Como  lo tiene dicho la jurisprudencia de la Corte, el desconocimiento de  dichos postulados puede denunciarse en esta sede extraordinaria por  dos vías. La primera, por violación directa de la ley  sustancial, caso en el cual debe  acreditarse que dentro de las argumentaciones de los jueces se  reconoció el instituto de la duda, pero no se aplicó la  consecuencia en el derecho.  

Y  la segunda, por violación indirecta de la ley sustancial, para  la cual al censor le corresponde demostrar que los jueces de  instancia dejaron de aplicar el señalado principio a través  de una apreciación errada de los medios de prueba. Ello le  exige, además, indicar la prueba o pruebas valoradas  erróneamente y, para cada una de ellas, precisar si el yerro  cometido fue de hecho o de derecho y la especie de falso juicio en  que se incurrió: si de existencia, identidad o raciocinio (en  el caso del error de hecho), o de legalidad o convicción (para  el yerro de derecho).  

El  demandante, es cierto, escogió el segundo de esos caminos. Sin  embargo, no precisó si la infracción ocurrió por  error de hecho o de derecho, ni tampoco la modalidad del yerro. Mucho  menos desarrolló un ataque fundado  en alguno de los dos.  

Se  limitó a reiterar los argumentos que expuso al intentar  sustentar el primer reproche, los que, como quedó visto, no  revisten capacidad para derruir los fundamentos de la condena. Y a  predicar la ausencia de certidumbre sobre las  voces escuchadas en las interceptaciones y la existencia en la zona  de diversos actores que pudieron ser los causantes del hecho,  planteando su particular enfoque acerca del alcance de las pruebas,  olvidando que en sede de casación no resultan pertinentes ese  tipo de controversias, dada la doble presunción de acierto y  legalidad de que está dotada la sentencia impugnada.  

Como,  en consecuencia, el tercer cargo está llamado a correr la  misma suerte de los otros dos, la Sala inadmitirá la demanda  objeto de examen, sin que advierta la presencia de circunstancia  vulneradora de garantías fundamentales que la obligue a  intervenir de oficio para su restablecimiento.  

Se precisará,  finalmente, que contra la decisión inadmisoria del recurso de  casación sólo cabe el mecanismo de insistencia,  conforme lo tiene establecido el artículo 184 de la Ley 906 de  2004, cuya interposición procede bajo las reglas fijadas en  jurisprudencia reiterada de la Sala (CSJ AP, 12 dic 2005, Rad.  24322).  

En mérito  de lo expuesto, la CORTE SUPREMA DE JUSTICIA, SALA DE CASACIÓN  PENAL,  

RESUELVE:  

INADMITIR la  demanda de casación  interpuesta por el defensor de JALEXO  FLÓREZ YARURO.  

Contra  esta determinación procede el mecanismo de insistencia, en los  términos definidos pacíficamente por la jurisprudencia  de la Sala.  

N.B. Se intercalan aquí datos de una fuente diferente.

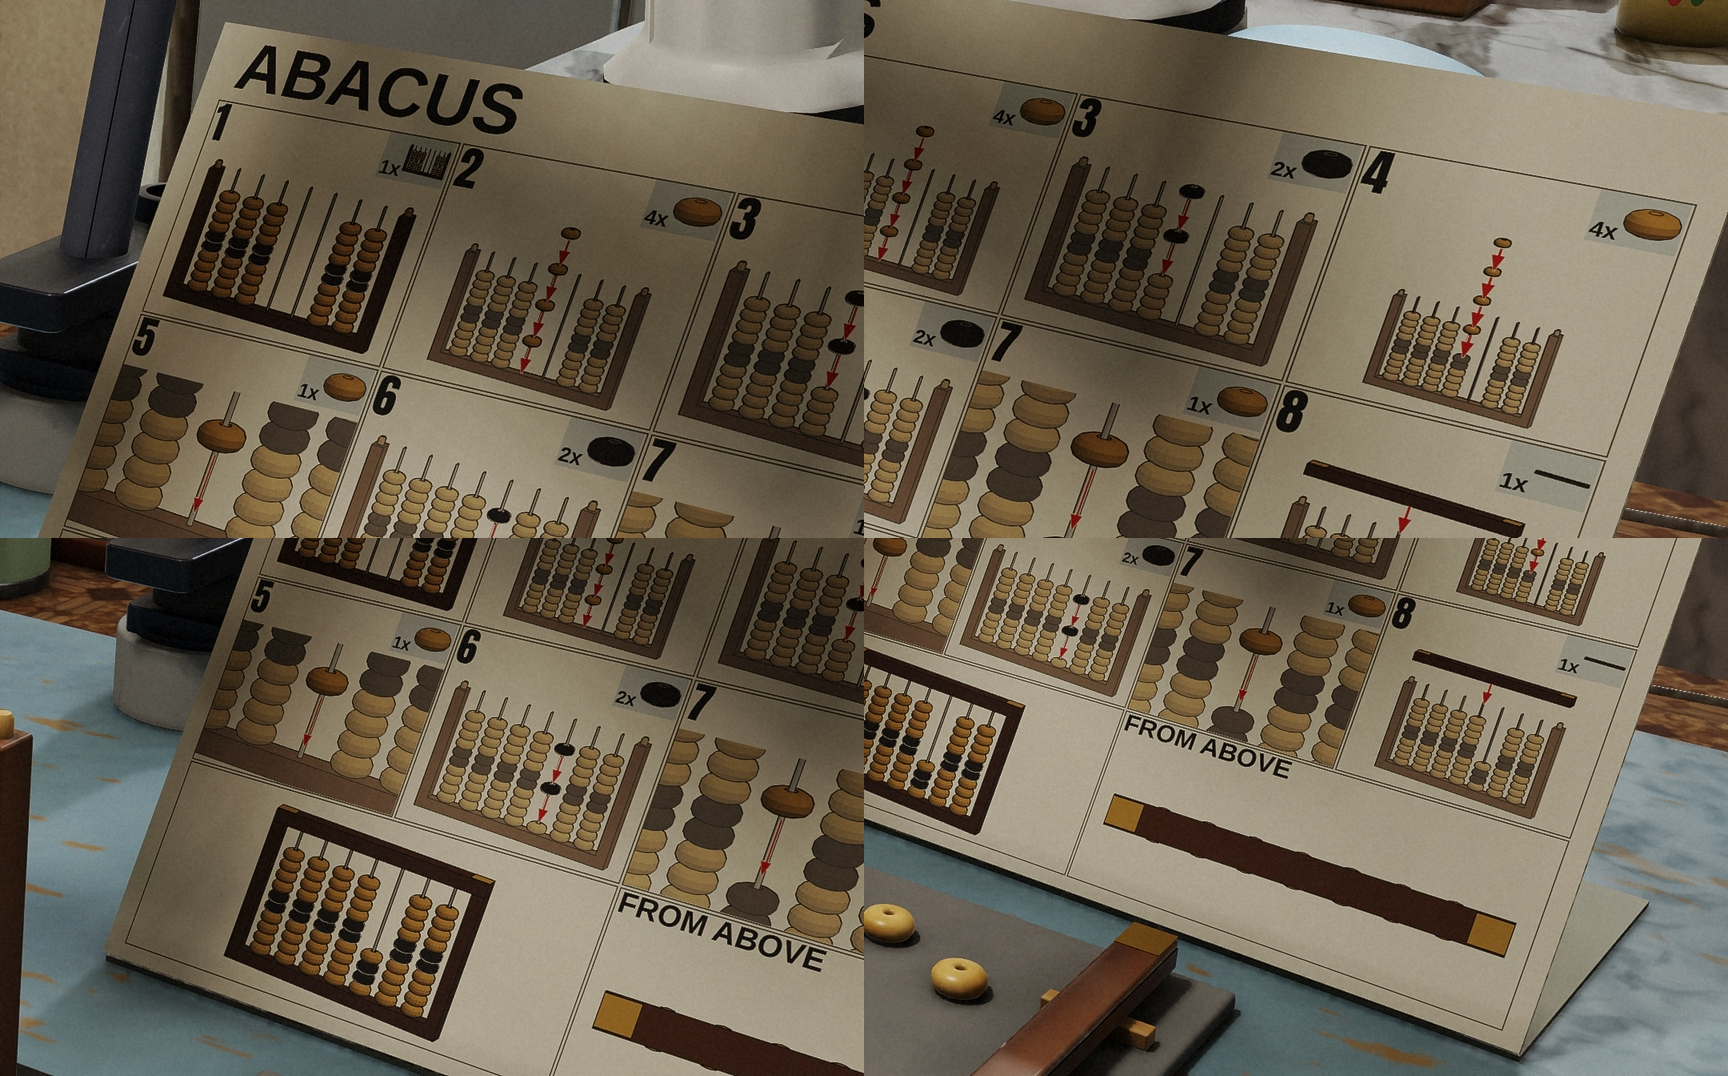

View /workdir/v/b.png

NOTIFÍQUESE  Y CÚMPLASE.  

LUIS ANTONIO  HERNÁNDEZ BARBOSA  

JOSÉ  FRANCISCO ACUÑA VIZCAYA  

JOSÉ  LUIS BARCELÓ CAMACHO  

FERNANDO LEÓN  BOLAÑOS PALACIOS  

FERNANDO  ALBERTO CASTRO CABALLERO  

EUGENIO  FERNÁNDEZ CARLIER  

EYDER PATIÑO  CABRERA  

PATRICIA  SALAZAR CUÉLLAR  

LUIS GUILLERMO  SALAZAR OTERO  

NUBIA YOLANDA  NOVA GARCÍA  

Secretaria  

1          Página          39 del fallo de segunda instancia.  

2          Página 38 ibídem.  

3          Página          41 ibídem.